Shaywitz recognized that Pearl and others are “stigmatizing (and increasingly, seeking to exclude) experts who are arguably the most worthy of our admiration.” While industry and some physicians have been bad actors, so has academia, and Shaywitz argues that people “should be careful about generalizing from sensationalized examples to condemn everyone who works in pharma — or in universities, for that matter.”
And while Pearl assigns guilt to pharma and device companies for making large profits, Shaywitz recognizes that making high profits “is the means to the end of fulfilling” a critical mission—” the pursuit of new medicines.”
His article also recognizes how the importance of industry relationships and collaboration will actually grow in the future, despite repeated attempts to stigmatize these interactions because increasingly, physicians will be called upon to explain why certain therapies are necessary. Thus, physicians “will be highly motivated to think especially critically about their therapeutic choices, and are likely to discover many instances where a powerful new medicine turns out to provide the best, most economical option — when total costs are considered.”
On the same side of the coin, “Medical products companies will also be under tremendous pressure to deliver medicines capable of rigorously demonstrating value . To understand what would be worthy of use, drug companies will need to speak to clinicians; rather than stick their heads in the sand, Kaiser physicians should engage with medical product companies, participate in this dialog, and help increase the chances that they’ll be able to prescribe better medicines to patients in the future. Participating experts also deserve to be compensated for their time, as Kaiser can both well appreciate and precisely calculate.”
Shaywitz pointed out that “Emerging information technologies are likely to play increasingly important roles in both assessing and enhancing value . Not surprisingly, leading academic digital health initiatives — including both the Center for Assessment Technology and Continuous Health (CATCH) at MGH and MIT, which I co-founded, and the recently announced Center for Digital Health Innovation (CDHI), at UCSF, both explicitly seek to cultivate partnerships with industry, in particular the tech powerhouses of Cambridge and Silicon Valley.”
Thus, “to have even a fighting chance, stakeholders — pharma companies, university researchers, clinicians, and patients — need to work together, and collaborate as if our future health depends upon it. It probably does,” he concludes.
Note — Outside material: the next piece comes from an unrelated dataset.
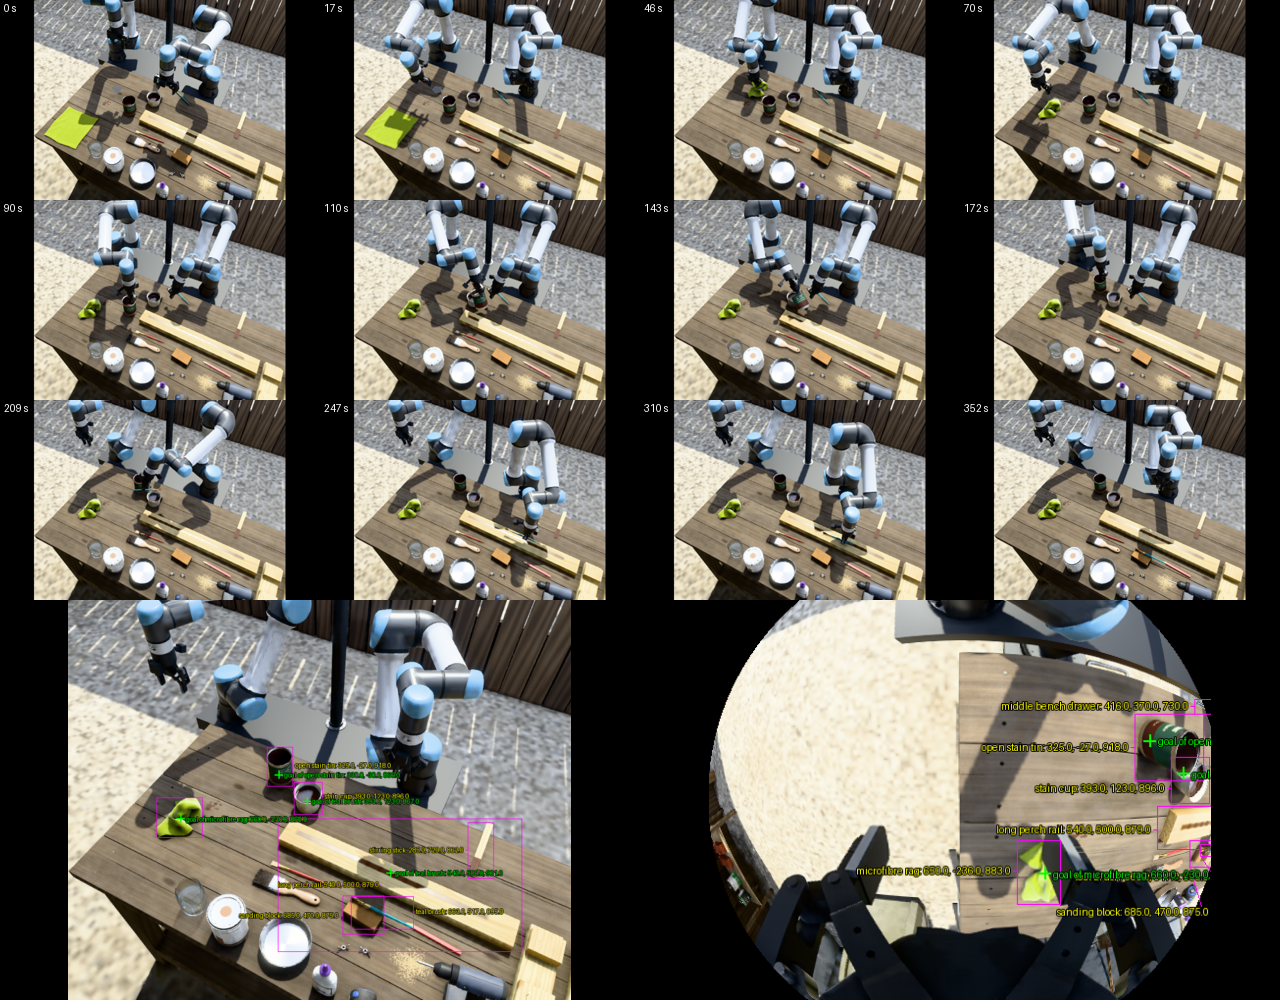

Moreover, Dr. Glazer maintained that his “30-year experience as an academic psychiatrist collaborating with the pharmaceutical industry belies Dr. Pearl’s insinuation that such activity constitutes “a thinly veiled” promotion to increase sales.” He concluded by noting that “as a patient suffering from a malignant disease, I want whatever it takes to help me live longer. I want doctors who can provide me with extraordinary interventions that include experimental or proprietary therapy. Those doctors collaborate with industry.”